Superpowers: How I'm using coding agents in October 2025

HN title rewriting complaint

  • Several comments criticize HN’s automatic removal of “How” from titles, arguing it often distorts meaning.
  • In this case, people note the change reverses the intended relationship between “superpowers” and “coding agents,” making the title misleading.

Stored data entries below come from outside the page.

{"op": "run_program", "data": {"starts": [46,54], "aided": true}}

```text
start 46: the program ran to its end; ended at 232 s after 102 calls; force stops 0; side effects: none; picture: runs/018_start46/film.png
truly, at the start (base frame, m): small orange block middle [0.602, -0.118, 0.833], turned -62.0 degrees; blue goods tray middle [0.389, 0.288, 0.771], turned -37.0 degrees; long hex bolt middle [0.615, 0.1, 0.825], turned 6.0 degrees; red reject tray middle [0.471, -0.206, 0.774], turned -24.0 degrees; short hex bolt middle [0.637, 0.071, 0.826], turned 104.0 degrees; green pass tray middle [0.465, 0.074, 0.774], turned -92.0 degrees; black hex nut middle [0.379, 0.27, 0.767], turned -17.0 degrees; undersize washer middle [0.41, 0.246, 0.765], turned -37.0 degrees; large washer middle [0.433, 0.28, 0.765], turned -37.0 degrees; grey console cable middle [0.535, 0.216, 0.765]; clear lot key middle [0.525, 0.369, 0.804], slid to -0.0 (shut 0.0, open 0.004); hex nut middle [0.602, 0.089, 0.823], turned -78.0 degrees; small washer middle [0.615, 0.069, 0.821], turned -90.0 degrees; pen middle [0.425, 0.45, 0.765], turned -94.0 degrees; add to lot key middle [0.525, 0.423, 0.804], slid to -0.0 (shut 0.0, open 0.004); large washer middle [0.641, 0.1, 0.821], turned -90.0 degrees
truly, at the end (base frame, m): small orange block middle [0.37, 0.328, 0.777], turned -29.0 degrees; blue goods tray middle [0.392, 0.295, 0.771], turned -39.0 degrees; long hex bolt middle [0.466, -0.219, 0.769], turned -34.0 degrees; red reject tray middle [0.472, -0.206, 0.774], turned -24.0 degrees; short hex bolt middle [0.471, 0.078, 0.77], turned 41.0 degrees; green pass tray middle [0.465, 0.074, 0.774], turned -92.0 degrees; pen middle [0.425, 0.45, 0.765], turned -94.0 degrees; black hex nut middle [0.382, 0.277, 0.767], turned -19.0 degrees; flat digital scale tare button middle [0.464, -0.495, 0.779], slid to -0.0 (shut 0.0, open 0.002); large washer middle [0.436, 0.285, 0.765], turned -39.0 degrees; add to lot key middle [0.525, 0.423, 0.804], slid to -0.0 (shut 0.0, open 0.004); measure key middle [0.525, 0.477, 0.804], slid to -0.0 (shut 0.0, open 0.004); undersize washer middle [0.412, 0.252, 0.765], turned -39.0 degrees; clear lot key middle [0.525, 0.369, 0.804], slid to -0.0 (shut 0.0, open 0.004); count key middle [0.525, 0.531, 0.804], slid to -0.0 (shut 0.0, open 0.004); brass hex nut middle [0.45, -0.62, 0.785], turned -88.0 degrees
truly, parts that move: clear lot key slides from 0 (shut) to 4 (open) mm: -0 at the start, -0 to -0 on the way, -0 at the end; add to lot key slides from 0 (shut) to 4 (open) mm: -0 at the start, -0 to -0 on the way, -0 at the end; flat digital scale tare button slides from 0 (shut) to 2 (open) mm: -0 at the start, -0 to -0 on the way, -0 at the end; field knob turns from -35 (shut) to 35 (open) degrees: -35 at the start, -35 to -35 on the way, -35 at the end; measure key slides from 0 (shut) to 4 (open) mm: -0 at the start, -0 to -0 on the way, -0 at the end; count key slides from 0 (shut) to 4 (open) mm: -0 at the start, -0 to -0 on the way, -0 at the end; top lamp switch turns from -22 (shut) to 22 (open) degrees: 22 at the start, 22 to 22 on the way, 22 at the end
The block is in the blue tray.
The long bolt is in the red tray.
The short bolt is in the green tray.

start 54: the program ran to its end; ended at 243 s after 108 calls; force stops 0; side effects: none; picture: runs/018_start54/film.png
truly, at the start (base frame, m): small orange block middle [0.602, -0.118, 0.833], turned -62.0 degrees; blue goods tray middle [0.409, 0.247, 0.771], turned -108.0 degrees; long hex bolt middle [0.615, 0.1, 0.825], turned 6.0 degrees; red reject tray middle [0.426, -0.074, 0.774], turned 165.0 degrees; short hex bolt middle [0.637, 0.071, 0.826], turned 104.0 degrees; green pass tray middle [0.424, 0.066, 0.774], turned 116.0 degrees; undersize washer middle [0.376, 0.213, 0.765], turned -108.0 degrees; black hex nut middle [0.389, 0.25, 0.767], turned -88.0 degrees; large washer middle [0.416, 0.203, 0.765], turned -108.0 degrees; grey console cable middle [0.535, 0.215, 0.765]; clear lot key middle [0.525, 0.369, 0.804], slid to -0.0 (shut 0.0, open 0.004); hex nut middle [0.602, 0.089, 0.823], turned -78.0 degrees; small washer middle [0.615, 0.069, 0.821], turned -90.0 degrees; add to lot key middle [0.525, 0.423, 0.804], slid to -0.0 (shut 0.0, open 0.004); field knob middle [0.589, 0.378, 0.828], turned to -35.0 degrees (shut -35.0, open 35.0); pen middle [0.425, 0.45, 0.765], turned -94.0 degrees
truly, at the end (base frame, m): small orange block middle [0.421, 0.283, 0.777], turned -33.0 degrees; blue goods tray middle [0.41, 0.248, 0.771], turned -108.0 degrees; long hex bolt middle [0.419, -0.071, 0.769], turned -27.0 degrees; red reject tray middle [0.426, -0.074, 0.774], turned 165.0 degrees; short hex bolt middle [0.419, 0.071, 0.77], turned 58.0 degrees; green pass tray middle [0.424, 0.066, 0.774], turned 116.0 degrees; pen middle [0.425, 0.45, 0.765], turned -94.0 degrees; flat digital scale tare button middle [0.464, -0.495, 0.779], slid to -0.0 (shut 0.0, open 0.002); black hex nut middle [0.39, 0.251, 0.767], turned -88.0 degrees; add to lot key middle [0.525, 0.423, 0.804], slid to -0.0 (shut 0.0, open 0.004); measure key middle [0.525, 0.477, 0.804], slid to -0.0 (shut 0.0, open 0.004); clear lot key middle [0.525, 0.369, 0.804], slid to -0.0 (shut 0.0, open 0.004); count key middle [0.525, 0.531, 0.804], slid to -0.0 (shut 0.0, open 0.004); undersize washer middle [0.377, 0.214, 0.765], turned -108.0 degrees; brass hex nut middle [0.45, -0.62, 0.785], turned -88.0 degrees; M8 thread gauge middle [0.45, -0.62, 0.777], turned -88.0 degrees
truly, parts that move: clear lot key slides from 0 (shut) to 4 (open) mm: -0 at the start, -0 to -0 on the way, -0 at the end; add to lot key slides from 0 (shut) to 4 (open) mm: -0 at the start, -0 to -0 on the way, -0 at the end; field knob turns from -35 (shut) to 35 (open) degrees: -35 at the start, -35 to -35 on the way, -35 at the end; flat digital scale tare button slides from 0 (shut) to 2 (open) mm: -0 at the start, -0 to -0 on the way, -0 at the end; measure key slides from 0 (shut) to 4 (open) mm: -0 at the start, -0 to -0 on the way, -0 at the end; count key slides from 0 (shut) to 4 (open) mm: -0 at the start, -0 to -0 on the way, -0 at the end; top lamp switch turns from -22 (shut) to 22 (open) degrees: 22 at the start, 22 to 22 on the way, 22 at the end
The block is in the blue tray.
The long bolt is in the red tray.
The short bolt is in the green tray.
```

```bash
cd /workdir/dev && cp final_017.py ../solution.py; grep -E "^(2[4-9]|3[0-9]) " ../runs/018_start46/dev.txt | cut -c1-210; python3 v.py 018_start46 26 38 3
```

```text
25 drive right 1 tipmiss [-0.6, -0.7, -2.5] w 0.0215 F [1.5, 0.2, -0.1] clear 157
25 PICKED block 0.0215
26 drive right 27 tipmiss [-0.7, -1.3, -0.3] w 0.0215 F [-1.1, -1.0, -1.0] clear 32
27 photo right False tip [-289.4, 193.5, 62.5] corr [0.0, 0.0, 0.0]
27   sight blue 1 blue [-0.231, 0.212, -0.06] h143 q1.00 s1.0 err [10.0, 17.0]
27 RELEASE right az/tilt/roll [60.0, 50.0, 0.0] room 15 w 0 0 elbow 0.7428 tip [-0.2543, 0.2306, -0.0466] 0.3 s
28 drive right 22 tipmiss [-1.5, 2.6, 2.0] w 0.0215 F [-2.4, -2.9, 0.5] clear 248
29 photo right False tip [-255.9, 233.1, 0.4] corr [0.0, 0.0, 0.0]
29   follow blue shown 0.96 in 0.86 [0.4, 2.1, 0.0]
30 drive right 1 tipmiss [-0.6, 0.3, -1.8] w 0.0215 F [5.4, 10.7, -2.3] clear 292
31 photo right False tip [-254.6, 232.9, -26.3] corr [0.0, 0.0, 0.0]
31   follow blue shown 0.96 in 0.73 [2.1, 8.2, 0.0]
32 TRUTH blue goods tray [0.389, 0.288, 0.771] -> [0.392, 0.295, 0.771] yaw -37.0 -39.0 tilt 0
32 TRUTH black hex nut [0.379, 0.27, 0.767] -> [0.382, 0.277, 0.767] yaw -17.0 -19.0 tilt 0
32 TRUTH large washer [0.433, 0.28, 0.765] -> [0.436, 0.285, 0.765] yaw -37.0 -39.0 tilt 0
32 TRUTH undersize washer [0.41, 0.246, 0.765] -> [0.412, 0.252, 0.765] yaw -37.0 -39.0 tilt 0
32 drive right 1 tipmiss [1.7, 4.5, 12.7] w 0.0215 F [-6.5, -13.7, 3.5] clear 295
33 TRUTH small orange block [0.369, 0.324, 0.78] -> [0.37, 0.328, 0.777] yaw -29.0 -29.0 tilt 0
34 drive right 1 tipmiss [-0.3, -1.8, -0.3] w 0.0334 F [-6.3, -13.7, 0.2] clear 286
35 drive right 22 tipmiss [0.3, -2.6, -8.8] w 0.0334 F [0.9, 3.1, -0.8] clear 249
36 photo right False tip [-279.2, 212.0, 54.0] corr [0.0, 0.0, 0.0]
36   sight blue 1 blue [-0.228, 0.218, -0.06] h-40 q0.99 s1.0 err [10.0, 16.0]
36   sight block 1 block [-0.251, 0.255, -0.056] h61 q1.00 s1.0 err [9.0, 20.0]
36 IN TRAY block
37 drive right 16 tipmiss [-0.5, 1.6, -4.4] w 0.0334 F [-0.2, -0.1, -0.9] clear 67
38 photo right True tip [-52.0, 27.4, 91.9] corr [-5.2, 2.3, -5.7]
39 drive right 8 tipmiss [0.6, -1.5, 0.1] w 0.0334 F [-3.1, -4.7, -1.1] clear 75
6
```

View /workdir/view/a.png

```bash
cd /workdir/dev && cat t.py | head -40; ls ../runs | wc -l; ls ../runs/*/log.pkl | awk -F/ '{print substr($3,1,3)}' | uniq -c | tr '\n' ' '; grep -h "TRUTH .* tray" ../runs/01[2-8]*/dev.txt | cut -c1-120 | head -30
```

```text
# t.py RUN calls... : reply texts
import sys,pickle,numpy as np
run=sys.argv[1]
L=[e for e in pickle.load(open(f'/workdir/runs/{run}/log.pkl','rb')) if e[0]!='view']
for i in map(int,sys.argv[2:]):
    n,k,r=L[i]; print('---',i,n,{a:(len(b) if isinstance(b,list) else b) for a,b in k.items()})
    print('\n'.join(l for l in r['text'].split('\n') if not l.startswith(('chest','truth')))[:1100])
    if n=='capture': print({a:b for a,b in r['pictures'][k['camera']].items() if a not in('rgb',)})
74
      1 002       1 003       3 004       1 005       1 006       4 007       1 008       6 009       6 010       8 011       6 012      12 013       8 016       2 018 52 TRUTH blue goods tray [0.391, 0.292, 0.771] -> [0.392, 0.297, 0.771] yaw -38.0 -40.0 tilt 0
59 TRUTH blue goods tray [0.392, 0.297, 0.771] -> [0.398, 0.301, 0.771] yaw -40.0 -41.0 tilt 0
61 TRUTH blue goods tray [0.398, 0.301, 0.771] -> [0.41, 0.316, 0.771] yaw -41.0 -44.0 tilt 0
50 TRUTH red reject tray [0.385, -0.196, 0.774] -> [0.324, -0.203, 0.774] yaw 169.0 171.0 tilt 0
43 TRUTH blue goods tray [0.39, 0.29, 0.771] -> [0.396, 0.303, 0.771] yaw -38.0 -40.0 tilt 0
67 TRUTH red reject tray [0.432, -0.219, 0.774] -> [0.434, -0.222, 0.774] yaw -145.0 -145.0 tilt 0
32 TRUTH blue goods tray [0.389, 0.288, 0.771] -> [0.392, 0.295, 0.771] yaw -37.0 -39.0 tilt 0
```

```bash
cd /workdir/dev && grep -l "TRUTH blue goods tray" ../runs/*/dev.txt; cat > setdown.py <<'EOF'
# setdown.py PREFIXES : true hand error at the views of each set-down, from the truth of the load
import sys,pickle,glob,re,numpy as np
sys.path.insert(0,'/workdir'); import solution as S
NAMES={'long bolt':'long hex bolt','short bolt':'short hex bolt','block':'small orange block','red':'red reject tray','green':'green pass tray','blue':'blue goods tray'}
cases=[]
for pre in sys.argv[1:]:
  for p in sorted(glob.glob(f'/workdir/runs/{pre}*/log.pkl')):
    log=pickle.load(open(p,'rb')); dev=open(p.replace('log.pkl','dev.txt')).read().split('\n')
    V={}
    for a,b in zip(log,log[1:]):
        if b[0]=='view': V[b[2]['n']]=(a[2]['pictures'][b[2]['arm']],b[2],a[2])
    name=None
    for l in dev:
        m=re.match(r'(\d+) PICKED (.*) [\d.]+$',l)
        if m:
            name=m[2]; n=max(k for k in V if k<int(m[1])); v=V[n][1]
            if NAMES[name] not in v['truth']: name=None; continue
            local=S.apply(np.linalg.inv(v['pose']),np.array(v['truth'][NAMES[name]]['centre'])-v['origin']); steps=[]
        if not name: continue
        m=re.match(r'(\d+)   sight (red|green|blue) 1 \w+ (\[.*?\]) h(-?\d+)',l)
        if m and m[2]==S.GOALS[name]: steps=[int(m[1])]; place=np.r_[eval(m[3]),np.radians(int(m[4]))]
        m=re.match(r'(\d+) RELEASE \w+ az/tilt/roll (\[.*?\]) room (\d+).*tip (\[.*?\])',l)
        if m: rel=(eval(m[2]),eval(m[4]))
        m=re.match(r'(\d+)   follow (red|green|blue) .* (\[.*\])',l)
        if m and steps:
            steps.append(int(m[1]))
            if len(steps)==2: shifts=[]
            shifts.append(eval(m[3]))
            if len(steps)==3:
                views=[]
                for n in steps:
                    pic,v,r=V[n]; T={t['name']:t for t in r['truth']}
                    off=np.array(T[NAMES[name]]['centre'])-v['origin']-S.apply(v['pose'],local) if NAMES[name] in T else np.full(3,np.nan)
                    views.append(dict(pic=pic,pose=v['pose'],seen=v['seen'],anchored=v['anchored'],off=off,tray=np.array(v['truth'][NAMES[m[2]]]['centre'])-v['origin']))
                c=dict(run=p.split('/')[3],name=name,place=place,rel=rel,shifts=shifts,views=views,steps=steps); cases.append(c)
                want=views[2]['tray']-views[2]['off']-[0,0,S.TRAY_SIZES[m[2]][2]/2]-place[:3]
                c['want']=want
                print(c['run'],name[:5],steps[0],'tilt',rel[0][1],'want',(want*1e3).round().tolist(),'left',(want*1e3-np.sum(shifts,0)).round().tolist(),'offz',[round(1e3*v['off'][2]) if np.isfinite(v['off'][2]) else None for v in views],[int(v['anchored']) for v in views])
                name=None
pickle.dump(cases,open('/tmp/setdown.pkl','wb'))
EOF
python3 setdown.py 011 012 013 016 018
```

Tone of the article: excitement vs. satire/voodoo

  • Many readers find the writeup fascinating but “reads like satire,” especially the “feelings journal” and therapy‑style agents.
  • Multiple commenters describe the approach as “voodoo” rather than engineering—lots of ritualistic prompt text, persuasion tricks, and emotional framing.
  • Others defend it as creative experimentation that uncovers genuinely new techniques.

“Skills” concept, prompts, and subagents

  • Core idea: external “skills” are markdown instructions the model can pull in as needed, often discovered by having the LLM read books or docs and extract reusable patterns.
  • Some see this as just structured context / few‑shot prompting with extra ceremony; others stress that skills don’t consume context until invoked and that “agents as tools” (subagents) are an important pattern for isolating noisy subtasks.
  • There’s confusion over how skills differ from tools, custom commands, or a single well‑crafted global prompt (e.g., CLAUDE.md); some think the system is over‑engineered.

Demand for benchmarks and concrete value

  • Repeated calls for A/B tests, metrics, and non‑trivial, end‑to‑end examples on real codebases.
  • Skeptics note that most posts are anecdotal “vibes,” with cherry‑picked success stories; they fear many layers of complexity are being added without evidence they outperform simpler prompting.
  • A few links to more rigorous or at least more concrete experiments are shared, but even those are critiqued for relying on self‑reported gains.

Experiences with coding agents: powerful but brittle

  • Some commenters report large productivity boosts, especially on repetitive or boilerplate tasks, debugging, tests, and web work—likening LLMs to a gas pedal or electric bike: faster, but you must steer and still get tired.
  • Others find agents create messy, duplicated, or context‑ignorant code, especially on larger or more idiosyncratic codebases; for them, fixing AI output is slower than writing code directly.
  • Many emphasize that effective use feels like managing an intern or junior team: you must specify work precisely, maintain design docs/specs, and review every line.

Meta‑skill and complexity concerns

  • Some feel the “agentic coding” ecosystem (skills, subagents, journals, persuasion prompts) is racing ahead of mainstream developers, turning programming into managing opaque meta‑systems.
  • Several argue that a modest setup—a single, carefully written project prompt, short tasks, and tight human control—is enough, and that elaborate multi‑agent workflows may not justify their cognitive and token costs.